Sadly, I remember 9/11 very well and can understand the need at the time to, as the President of the USA said, “degrade the terrorist threat” and to keep Afghanistan from becoming a base from which attacks against the United States could continue. Given that no more terrorist attacks on that scale have been launched from Afghanistan in the last 20 years, it is clear that the intervention achieved its aims. However, the President also justified the fast-paced withdrawal of military personnel by claiming that the USA

“did not go to Afghanistan to nation-build.”

Despite that being the case, the USA, with the support of NATO and the UK, has moved the nation forward. That is demonstrated by the fact that today millions of girls in Afghanistan go to school and women hold more than a quarter of the seats in Afghanistan’s parliament, in stark contrast with the situation under the previous Taliban-ruled Afghanistan in which no girls attended school and women were excluded from governance. We absolutely must not sit back and allow that progress to be undermined.
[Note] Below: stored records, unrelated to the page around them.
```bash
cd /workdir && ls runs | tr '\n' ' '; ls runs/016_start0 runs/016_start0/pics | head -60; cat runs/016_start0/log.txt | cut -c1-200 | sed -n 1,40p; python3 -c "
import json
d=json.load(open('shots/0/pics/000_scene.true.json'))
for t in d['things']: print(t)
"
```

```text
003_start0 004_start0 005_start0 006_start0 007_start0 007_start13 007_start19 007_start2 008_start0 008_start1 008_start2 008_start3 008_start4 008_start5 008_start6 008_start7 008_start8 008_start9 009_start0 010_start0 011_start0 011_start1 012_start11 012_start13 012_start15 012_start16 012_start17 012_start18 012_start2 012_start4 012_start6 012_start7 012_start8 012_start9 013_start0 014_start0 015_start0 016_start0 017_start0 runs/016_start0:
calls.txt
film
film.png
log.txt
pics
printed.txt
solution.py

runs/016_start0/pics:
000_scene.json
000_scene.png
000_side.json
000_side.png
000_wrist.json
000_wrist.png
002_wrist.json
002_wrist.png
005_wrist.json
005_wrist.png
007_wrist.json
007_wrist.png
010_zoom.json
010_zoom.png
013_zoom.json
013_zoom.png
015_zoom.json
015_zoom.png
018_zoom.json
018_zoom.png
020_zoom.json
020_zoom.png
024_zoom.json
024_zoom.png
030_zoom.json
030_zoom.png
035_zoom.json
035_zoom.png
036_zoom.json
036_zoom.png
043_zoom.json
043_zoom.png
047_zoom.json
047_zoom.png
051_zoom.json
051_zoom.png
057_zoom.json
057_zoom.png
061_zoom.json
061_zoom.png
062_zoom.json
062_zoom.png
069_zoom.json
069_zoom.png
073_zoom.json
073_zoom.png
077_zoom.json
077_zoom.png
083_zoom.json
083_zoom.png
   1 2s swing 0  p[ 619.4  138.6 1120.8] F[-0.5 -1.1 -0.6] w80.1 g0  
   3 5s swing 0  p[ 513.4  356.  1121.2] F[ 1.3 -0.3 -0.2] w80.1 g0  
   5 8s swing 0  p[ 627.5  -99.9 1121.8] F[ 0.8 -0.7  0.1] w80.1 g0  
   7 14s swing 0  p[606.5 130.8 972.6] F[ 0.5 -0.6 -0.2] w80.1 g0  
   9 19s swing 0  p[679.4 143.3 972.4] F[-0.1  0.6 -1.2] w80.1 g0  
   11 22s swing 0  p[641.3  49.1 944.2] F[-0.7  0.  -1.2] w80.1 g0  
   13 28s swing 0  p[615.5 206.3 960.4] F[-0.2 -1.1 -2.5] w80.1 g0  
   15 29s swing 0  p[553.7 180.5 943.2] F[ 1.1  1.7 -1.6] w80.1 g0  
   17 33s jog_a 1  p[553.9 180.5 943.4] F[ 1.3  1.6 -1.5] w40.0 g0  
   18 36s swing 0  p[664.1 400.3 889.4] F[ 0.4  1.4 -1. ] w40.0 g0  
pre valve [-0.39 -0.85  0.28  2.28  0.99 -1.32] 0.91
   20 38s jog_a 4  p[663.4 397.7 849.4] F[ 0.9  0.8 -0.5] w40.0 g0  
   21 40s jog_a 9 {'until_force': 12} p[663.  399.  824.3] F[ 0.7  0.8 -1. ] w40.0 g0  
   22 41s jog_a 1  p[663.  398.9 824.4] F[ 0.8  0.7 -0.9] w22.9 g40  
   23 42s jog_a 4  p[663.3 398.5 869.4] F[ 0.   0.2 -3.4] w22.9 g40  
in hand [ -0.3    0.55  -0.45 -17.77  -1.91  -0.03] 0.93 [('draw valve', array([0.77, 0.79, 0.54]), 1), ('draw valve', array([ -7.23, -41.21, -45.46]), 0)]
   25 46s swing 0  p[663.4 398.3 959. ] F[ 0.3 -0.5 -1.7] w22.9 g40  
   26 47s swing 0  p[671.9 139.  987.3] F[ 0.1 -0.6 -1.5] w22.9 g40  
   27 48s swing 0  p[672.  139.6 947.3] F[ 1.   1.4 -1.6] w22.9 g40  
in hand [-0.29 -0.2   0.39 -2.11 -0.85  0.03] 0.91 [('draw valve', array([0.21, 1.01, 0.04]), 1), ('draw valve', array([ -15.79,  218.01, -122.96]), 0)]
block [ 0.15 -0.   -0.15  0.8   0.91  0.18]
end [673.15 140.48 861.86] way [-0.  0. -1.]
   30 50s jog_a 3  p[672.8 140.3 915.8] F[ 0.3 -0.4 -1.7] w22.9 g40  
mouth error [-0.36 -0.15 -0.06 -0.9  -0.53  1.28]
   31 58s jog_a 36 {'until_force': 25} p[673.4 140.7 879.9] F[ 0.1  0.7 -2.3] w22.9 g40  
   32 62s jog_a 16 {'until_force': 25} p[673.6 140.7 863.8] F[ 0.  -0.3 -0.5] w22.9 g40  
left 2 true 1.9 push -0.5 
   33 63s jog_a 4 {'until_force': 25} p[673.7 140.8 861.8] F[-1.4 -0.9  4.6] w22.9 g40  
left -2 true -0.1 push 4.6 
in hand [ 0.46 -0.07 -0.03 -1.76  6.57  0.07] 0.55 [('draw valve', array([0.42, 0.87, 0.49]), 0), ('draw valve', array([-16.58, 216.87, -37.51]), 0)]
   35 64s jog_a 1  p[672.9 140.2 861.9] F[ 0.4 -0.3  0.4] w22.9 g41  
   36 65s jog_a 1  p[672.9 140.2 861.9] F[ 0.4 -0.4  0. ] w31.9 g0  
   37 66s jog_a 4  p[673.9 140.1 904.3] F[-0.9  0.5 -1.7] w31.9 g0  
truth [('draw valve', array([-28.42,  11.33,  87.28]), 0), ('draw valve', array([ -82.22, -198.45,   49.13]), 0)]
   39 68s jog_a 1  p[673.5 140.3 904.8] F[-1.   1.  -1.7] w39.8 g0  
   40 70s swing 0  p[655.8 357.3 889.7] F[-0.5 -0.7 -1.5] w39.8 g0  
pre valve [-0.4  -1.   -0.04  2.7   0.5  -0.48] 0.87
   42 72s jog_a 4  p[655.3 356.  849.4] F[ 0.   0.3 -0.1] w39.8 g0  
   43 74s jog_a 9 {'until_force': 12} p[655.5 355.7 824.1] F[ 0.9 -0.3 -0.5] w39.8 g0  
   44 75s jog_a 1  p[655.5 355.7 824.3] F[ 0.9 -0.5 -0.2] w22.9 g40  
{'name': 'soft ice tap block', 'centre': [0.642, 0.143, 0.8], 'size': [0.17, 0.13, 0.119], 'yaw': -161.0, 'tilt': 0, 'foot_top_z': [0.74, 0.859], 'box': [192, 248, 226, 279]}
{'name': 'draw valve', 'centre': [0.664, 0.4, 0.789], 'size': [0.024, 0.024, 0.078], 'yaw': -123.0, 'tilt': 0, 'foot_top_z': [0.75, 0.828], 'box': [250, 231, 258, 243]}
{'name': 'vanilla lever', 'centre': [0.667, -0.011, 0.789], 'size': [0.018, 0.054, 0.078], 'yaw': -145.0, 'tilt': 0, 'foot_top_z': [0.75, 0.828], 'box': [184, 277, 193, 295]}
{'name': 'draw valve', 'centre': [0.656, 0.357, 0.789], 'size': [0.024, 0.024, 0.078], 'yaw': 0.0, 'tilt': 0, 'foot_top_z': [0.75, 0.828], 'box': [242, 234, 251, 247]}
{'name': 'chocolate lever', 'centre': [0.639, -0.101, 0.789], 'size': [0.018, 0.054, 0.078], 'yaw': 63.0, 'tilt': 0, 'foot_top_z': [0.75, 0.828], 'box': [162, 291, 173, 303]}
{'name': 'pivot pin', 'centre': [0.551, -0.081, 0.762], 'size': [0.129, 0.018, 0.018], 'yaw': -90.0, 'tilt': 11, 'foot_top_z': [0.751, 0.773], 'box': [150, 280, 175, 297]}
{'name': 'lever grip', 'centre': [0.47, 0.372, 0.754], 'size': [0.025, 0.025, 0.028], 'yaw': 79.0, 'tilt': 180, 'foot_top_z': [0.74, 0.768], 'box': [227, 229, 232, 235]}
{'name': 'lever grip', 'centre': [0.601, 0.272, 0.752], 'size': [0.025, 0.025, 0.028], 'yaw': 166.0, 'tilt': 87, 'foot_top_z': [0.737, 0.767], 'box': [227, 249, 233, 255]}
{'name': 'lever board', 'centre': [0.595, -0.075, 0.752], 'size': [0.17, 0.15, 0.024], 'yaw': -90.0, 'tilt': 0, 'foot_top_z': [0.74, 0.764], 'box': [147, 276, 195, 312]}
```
I do not advocate the imposition of our western society on any other society—countries should of course be free to do as their people wish—but I do advocate democracy and the people of every country being afforded their basic human rights, including free will and the choice to determine how they live and the environment in which their children grow up. As such, the UK Government continue to play a role as we transition to a new phase of international support for Afghanistan. We must be clear with the Taliban that if they continue to abuse domestic human rights, they cannot expect to enjoy any legitimacy in the eyes of the Afghan people or the international community. A small number of my constituents have relatives in Afghanistan, and I would like their applications for refugee status, or discretionary right to remain in the case of spouses, to be dealt with swiftly and positively.

For 20 years, the work of our armed forces has protected the Afghan people and denied terrorists a safe haven from which to launch attacks against the UK. Those same forces have enabled development to take place that has improved the lives of millions and transformed Afghan society. I thank our armed forces for their huge sacrifice and the contribution that each has made, and I ask that those who helped our armed forces to deliver that help and support in Afghanistan also be helped and supported here in the UK.